Par J. Milandu Lumoni -

La décision de la création de l’Etat du Sud Congo est une décision lourde de conséquences. Son objectif est avant tout de préserver le Peuple du Sud Congo en vue de faire face au décret silencieux mais aux conséquences atroces bien visibles.

L’interrogation jadis d’Ambroïse Noumazalaye : « Peut-on faire la démocratie au Congo avec un Nord Congo moins peuplé ? » A cette curieuse interrogation, Ernest N’Dalla lui répondit en substance : « Nous sommes dans le même parti, tout ira bien ! »

De son côté, sentant l’approche du vent de la pérestroïka, M. Sassou Nguesso appela les siens à la « réconciliation inter-nordiste » au détriment de l’unité nationale jusqu’à affirmer « Celui qui me remplacera n’est pas encore né. »
L’interrogation de M. Noumazalaye a fini par trouver sa réponse. Toutes les guerres dites civiles, qui n’en étaient pas, avaient pour but de résoudre cet épineux problème du Sud Congo trop peuplé par rapport au Nord Congo.

Quant à la « réconciliation inter-nordiste », M. Sassou Nguesso y a contribué en mettant en place la politique de discrimination des Congolais en lieu et place de la politique de la réconciliation nationale, à savoir la mise en place de l’Etat du Nord Congo avec sa politique clanique où la quasi-totalité des commandements est assurée par les ressortissants du Nord Congo.
Du point de vue de M. Sassou Nguesso, il a raison de ne pas vouloir l’unité nationale ou la mise en place d’un gouvernement d’union nationale parce qu’au sein de ce type de gouvernement chacun a voix au chapitre. Or, son pouvoir lui est venu d’un coup de force le 5 juin 1997 avec toutes les conséquences que l’on sait.
De même, l’on sait aussi qu’il est impossible de demander des comptes ou de critiquer le bilan de sa gouvernance dès lors où il a accédé au pouvoir par coup d’Etat et donc aucun véritable organisme public voire démocratique ne peut lui faire opposition de son bilan.

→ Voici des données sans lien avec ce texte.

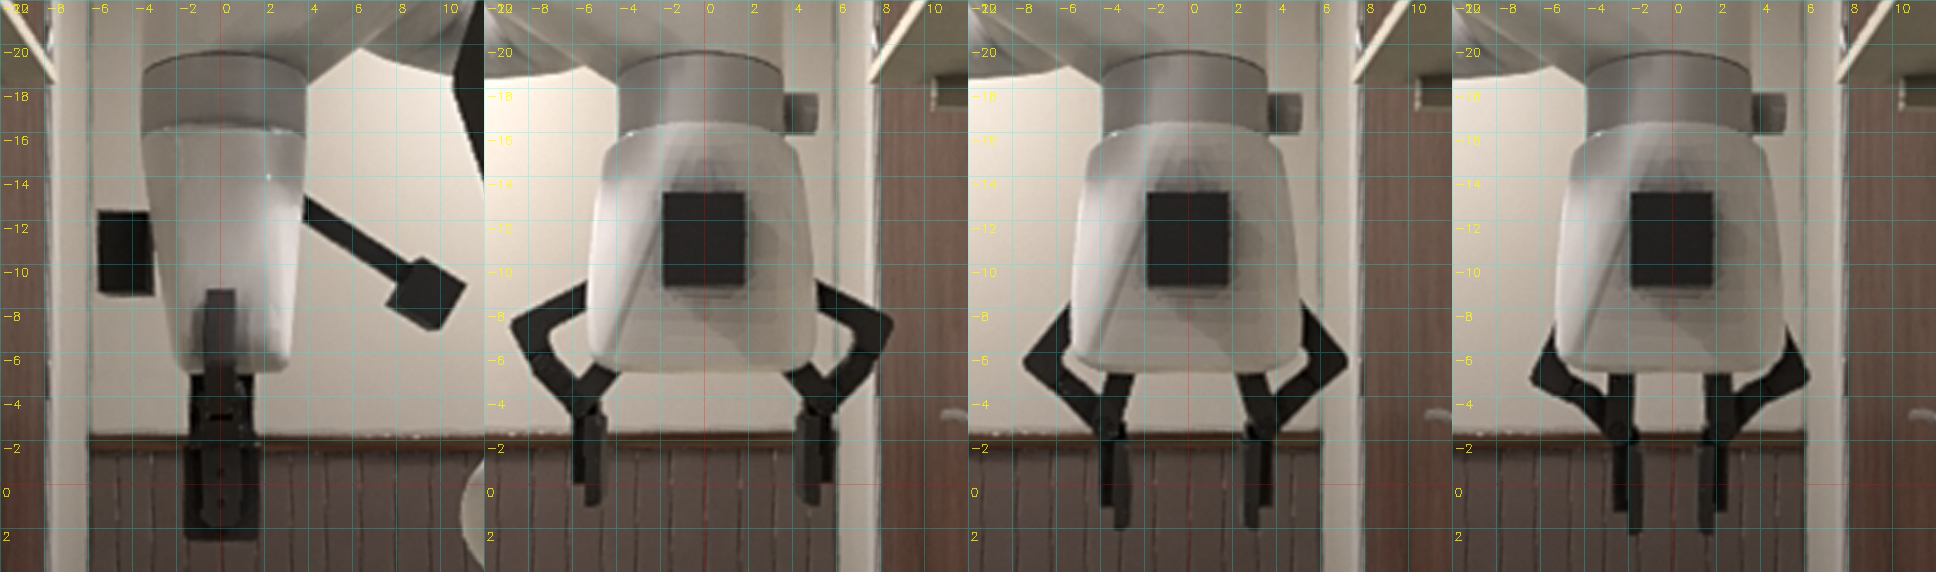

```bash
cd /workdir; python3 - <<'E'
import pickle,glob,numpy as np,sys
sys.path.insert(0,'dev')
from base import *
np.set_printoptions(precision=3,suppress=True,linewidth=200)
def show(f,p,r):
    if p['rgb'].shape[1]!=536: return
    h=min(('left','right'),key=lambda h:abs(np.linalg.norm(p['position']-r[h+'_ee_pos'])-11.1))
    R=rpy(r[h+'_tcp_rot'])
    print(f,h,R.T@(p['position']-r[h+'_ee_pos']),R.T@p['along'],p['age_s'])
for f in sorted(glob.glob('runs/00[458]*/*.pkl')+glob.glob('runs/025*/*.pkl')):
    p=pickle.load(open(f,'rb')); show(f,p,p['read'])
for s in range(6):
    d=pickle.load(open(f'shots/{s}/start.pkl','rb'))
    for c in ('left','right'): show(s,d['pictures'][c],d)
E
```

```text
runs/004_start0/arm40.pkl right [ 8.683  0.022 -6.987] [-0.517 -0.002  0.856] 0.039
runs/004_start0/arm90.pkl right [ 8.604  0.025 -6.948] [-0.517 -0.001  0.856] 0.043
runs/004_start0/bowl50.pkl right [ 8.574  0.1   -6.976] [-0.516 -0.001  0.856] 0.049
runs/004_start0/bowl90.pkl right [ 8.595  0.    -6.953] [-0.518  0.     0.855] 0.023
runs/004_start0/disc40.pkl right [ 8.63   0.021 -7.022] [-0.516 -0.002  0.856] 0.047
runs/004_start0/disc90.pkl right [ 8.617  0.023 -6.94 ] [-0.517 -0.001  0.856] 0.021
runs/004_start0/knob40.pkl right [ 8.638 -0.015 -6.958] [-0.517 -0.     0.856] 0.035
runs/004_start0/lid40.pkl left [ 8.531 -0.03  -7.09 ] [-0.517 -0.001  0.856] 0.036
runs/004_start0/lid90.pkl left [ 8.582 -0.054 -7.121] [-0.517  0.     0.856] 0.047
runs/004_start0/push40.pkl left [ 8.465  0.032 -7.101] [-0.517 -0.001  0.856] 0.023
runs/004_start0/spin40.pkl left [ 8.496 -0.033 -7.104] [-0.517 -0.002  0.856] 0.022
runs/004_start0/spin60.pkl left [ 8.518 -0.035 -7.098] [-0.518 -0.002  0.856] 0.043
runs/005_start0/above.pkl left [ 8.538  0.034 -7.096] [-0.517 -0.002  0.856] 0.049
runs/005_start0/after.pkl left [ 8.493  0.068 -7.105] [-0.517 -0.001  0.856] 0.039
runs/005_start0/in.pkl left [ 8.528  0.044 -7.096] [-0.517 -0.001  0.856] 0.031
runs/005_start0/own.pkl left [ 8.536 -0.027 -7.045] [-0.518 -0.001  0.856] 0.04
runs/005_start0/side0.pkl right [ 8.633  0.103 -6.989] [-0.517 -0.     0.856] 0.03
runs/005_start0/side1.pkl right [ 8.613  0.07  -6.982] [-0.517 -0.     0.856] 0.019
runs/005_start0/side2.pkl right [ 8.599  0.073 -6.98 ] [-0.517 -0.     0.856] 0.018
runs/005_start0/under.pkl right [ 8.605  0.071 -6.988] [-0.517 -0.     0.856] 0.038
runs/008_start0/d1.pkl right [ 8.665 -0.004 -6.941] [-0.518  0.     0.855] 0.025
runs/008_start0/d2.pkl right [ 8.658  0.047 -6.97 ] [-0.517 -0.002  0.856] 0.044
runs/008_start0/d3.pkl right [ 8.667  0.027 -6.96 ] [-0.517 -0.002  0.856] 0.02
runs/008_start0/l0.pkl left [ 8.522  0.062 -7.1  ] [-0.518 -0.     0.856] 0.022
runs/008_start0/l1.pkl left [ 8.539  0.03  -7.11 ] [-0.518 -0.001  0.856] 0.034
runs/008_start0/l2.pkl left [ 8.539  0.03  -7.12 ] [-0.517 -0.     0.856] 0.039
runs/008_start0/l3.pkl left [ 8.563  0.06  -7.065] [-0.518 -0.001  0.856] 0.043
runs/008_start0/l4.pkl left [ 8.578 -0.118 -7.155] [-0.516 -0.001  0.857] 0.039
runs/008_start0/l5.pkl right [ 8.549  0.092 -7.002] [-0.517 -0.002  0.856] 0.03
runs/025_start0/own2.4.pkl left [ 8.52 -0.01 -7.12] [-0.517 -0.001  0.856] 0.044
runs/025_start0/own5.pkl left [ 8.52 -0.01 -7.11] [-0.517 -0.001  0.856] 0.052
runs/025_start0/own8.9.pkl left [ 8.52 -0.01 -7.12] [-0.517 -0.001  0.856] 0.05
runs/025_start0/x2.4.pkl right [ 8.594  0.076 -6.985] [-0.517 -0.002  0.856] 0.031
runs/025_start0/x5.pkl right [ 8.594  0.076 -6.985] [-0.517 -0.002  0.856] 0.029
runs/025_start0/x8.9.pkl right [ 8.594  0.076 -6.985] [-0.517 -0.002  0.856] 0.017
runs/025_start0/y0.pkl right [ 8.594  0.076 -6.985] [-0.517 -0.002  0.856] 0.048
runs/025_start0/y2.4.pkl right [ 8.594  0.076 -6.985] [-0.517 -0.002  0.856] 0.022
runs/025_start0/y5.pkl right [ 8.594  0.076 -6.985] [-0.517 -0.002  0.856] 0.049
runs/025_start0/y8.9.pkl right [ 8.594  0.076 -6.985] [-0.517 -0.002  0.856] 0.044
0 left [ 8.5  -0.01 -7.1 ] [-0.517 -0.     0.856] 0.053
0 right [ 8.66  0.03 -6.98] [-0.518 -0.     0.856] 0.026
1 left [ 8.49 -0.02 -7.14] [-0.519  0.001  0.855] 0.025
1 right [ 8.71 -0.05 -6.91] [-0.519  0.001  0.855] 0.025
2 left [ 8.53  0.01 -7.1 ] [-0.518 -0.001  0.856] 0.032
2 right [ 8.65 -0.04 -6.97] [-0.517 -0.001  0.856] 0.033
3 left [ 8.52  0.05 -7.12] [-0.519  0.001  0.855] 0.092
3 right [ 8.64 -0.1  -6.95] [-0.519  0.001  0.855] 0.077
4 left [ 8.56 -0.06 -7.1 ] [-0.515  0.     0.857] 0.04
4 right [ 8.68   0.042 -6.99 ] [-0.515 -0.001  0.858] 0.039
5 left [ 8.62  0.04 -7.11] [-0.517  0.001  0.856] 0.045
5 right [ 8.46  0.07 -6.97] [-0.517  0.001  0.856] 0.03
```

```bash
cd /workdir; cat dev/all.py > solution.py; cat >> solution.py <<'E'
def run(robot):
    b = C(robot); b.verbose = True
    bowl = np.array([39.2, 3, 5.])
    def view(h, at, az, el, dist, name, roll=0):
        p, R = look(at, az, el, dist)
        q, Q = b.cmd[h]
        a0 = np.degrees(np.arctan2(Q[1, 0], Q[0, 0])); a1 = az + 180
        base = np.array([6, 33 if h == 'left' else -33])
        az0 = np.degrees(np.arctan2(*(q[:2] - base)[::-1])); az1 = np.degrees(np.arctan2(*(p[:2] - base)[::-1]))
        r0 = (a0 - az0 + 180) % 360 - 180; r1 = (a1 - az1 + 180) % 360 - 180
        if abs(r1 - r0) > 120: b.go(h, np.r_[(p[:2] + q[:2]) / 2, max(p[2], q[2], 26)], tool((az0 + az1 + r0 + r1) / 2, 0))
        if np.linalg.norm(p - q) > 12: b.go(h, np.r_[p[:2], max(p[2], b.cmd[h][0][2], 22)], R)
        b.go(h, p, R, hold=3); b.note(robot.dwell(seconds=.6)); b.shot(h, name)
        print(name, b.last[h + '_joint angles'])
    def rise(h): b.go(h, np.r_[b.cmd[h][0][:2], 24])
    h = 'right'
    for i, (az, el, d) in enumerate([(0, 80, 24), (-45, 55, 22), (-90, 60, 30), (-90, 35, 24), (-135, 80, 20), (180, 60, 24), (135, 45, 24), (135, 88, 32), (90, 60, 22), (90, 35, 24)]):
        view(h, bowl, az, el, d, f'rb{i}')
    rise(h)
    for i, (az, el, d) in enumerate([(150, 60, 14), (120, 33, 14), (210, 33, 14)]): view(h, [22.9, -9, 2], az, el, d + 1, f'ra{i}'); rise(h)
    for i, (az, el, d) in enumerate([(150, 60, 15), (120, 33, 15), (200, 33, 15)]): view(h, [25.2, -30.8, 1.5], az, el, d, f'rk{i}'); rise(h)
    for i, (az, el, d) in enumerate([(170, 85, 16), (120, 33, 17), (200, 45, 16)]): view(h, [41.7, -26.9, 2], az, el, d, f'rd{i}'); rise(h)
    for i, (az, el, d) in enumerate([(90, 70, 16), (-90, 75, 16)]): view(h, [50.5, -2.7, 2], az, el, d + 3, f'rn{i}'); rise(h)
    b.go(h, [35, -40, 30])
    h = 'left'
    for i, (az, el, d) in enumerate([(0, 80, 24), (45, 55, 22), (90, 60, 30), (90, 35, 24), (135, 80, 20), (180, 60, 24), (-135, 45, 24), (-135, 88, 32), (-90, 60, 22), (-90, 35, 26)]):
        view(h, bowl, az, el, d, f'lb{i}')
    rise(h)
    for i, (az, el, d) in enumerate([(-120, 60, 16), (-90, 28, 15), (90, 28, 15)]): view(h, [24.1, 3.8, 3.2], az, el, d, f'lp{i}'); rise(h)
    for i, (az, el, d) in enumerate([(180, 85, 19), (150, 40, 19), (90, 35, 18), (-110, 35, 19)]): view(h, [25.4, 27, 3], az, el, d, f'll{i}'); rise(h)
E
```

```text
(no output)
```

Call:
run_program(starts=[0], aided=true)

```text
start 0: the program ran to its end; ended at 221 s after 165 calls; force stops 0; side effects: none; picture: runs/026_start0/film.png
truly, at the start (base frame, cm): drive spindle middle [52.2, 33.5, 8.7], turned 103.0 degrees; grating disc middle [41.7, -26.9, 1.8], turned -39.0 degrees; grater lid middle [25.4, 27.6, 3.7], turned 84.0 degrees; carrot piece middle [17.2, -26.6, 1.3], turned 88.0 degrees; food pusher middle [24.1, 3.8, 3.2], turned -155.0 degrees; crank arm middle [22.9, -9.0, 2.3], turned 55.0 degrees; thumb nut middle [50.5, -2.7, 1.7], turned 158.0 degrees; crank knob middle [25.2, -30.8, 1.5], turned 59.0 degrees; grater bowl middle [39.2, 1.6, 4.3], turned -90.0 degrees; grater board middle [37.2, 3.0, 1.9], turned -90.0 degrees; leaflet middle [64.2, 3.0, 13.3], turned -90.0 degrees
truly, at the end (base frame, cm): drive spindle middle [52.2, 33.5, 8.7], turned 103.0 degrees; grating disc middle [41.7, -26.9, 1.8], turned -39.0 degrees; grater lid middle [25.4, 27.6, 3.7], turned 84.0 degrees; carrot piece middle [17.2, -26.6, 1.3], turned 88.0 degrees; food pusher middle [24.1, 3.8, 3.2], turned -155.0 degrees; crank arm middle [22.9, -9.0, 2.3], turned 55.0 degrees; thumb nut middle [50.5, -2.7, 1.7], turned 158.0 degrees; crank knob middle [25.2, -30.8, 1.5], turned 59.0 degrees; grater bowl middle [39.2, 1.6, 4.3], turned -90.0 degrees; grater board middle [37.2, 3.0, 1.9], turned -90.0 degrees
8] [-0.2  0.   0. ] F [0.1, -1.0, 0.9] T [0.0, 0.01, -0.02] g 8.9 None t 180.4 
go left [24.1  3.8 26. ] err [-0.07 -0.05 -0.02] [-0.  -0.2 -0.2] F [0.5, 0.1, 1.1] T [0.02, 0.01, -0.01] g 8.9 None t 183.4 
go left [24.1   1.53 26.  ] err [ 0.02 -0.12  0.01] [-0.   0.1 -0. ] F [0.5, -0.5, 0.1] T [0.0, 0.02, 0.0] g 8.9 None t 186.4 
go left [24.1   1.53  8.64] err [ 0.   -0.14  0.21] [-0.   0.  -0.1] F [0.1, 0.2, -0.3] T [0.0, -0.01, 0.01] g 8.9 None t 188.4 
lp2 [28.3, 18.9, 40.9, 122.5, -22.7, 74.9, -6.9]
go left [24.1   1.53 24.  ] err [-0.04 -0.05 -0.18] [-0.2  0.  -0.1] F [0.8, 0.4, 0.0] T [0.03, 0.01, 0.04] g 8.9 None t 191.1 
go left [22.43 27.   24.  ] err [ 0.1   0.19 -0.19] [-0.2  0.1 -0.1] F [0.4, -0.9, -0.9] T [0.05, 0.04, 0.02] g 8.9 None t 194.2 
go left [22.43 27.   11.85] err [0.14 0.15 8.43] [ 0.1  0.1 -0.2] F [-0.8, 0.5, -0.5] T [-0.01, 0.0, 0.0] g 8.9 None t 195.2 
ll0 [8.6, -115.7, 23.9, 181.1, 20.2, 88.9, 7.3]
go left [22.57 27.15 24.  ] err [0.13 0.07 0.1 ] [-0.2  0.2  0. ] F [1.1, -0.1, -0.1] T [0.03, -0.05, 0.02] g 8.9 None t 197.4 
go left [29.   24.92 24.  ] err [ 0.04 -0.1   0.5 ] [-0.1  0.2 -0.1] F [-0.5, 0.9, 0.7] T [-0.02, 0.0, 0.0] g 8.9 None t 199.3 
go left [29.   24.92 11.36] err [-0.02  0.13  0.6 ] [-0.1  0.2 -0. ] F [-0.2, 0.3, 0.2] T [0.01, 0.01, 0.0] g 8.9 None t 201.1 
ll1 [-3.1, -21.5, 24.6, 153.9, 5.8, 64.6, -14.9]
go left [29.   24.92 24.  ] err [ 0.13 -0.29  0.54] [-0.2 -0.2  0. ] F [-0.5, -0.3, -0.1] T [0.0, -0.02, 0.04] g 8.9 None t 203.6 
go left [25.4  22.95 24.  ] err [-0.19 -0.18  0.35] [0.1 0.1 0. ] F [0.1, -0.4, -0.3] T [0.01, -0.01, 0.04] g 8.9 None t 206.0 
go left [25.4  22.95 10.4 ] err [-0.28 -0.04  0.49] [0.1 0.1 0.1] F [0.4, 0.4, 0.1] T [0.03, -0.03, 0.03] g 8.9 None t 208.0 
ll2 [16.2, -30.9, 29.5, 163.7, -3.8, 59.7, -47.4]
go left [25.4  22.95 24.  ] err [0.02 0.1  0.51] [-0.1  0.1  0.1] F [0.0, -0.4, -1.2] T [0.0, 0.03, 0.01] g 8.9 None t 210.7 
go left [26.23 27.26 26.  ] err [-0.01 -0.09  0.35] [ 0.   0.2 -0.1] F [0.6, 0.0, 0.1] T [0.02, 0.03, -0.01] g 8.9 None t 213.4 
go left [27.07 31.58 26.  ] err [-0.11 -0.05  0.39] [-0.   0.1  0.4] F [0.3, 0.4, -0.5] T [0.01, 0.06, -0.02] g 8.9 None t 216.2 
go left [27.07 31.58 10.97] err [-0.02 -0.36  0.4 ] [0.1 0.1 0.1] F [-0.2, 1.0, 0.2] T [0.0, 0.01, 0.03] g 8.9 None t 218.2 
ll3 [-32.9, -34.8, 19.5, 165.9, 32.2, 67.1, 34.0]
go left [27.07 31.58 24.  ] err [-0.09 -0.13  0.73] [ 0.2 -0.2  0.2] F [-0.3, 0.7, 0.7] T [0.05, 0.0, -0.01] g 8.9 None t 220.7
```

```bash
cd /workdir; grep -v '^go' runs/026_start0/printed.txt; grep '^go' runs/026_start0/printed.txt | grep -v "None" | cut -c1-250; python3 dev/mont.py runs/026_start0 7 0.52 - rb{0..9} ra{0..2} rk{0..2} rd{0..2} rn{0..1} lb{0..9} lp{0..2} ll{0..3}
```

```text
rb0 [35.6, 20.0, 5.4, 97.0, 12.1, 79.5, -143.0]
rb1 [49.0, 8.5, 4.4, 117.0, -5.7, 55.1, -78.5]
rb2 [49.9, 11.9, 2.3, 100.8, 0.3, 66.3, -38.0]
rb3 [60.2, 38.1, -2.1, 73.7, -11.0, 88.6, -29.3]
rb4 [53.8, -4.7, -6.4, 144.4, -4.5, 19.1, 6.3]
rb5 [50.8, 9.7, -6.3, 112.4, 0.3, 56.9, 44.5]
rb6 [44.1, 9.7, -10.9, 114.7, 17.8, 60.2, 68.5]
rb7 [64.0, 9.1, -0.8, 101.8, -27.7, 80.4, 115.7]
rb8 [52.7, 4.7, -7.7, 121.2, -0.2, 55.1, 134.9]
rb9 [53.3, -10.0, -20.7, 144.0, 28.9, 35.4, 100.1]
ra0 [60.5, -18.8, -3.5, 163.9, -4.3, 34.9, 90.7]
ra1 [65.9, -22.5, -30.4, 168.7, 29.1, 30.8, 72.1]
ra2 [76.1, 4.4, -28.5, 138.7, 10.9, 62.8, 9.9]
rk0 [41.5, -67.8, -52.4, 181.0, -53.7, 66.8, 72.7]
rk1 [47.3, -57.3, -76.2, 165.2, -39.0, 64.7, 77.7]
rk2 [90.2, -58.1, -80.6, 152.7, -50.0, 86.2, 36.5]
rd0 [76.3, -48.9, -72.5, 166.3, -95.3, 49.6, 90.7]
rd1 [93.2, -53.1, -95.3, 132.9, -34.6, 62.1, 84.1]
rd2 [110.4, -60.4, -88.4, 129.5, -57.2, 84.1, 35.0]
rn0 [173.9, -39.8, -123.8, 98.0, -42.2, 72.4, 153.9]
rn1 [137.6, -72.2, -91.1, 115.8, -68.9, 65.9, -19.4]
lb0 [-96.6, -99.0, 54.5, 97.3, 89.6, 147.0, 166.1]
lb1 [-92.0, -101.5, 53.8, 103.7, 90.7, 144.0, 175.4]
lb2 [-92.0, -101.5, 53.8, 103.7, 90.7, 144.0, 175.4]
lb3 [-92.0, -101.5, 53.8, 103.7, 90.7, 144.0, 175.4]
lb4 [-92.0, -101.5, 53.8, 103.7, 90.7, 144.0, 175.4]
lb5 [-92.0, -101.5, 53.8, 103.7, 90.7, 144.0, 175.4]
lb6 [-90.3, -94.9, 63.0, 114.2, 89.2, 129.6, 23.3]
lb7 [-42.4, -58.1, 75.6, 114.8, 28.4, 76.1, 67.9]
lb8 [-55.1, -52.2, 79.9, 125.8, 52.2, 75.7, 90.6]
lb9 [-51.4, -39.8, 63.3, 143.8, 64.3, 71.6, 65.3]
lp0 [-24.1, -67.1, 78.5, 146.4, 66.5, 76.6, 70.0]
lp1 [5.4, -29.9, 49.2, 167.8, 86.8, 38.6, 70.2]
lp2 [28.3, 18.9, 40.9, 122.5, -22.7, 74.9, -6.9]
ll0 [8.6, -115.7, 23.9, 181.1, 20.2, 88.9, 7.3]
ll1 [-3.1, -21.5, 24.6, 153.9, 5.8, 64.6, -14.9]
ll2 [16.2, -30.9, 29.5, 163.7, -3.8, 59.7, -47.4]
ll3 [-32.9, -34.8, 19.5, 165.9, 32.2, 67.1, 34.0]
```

C’est pourquoi, compte-tenu des faits ci-après :

- Coup d’Etat du 5 juin 1997 et mise entre parenthèse de la Constitution du 15 Mars 1992 approuvée par 96% de la population avec un taux de participation de près de 98%, promulguée par le président en exercice d’abord, à savoir M. Sassou Nguesso ;
- Transition flexible de 5 ans avec l’ensemble des pouvoirs aux mains d’un seul homme, à savoir M. Sassou Nguesso ;
- Guerres menées contre les populations des régions du sud du Congo, avec l’appui des mercenaires et des armées étrangères en vue de réduire le nombre d’habitants dans les régions sud du Congo afin que l’interrogation de M. Ambroïse Noumazalaye trouve une réponse ;
- Constitution du 20 Janvier 2002 voulue par la seule volonté de M. Sassou Nguesso et imposée au Peuple du Congo dont l’étendu de tous les pouvoirs sont dévolus au seul Sassou Nguesso ;
- Discrimination des Congolais par la politique clanique de l’ethnie Mbochi d’Oyo qui conserve pour elle seule toutes les devises de l’exportation des matières premières et occupe 99% de tous les commandements ;
- Création de fait de l’Etat du Nord Congo ayant pour capitale Oyo où M. Sassou Nguesso reçoit les présidents, chefs d’Etat et de gouvernement en visite officielle alors que c’est Brazzaville qui d’après l’Art. 1 de sa Constitution est la capitale de la République du Congo ;
- Volonté de modification de ladite Constitution pour pouvoir se représenter en 2016 alors que sa propre Constitution le lui interdit.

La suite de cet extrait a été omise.